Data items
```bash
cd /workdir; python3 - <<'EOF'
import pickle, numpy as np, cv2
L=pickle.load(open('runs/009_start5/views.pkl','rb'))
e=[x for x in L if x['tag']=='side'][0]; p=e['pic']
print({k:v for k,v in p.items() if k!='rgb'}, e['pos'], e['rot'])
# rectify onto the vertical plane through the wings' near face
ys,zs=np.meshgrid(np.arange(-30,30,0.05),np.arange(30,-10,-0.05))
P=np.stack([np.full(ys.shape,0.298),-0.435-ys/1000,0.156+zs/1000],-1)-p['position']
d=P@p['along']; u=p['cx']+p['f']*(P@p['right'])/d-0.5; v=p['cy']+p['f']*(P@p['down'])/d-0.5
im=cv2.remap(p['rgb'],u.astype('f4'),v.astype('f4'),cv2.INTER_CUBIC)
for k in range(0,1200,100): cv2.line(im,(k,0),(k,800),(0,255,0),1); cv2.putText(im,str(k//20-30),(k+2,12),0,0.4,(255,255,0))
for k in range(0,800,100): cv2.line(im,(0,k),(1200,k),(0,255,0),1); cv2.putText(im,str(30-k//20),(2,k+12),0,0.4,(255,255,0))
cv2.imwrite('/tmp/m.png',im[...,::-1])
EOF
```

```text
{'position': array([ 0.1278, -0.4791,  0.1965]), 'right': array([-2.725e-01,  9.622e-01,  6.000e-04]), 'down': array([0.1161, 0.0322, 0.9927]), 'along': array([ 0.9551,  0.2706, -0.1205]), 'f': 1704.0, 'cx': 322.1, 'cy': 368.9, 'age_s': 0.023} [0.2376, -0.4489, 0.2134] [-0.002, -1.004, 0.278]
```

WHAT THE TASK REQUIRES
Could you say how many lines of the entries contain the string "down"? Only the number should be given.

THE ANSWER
2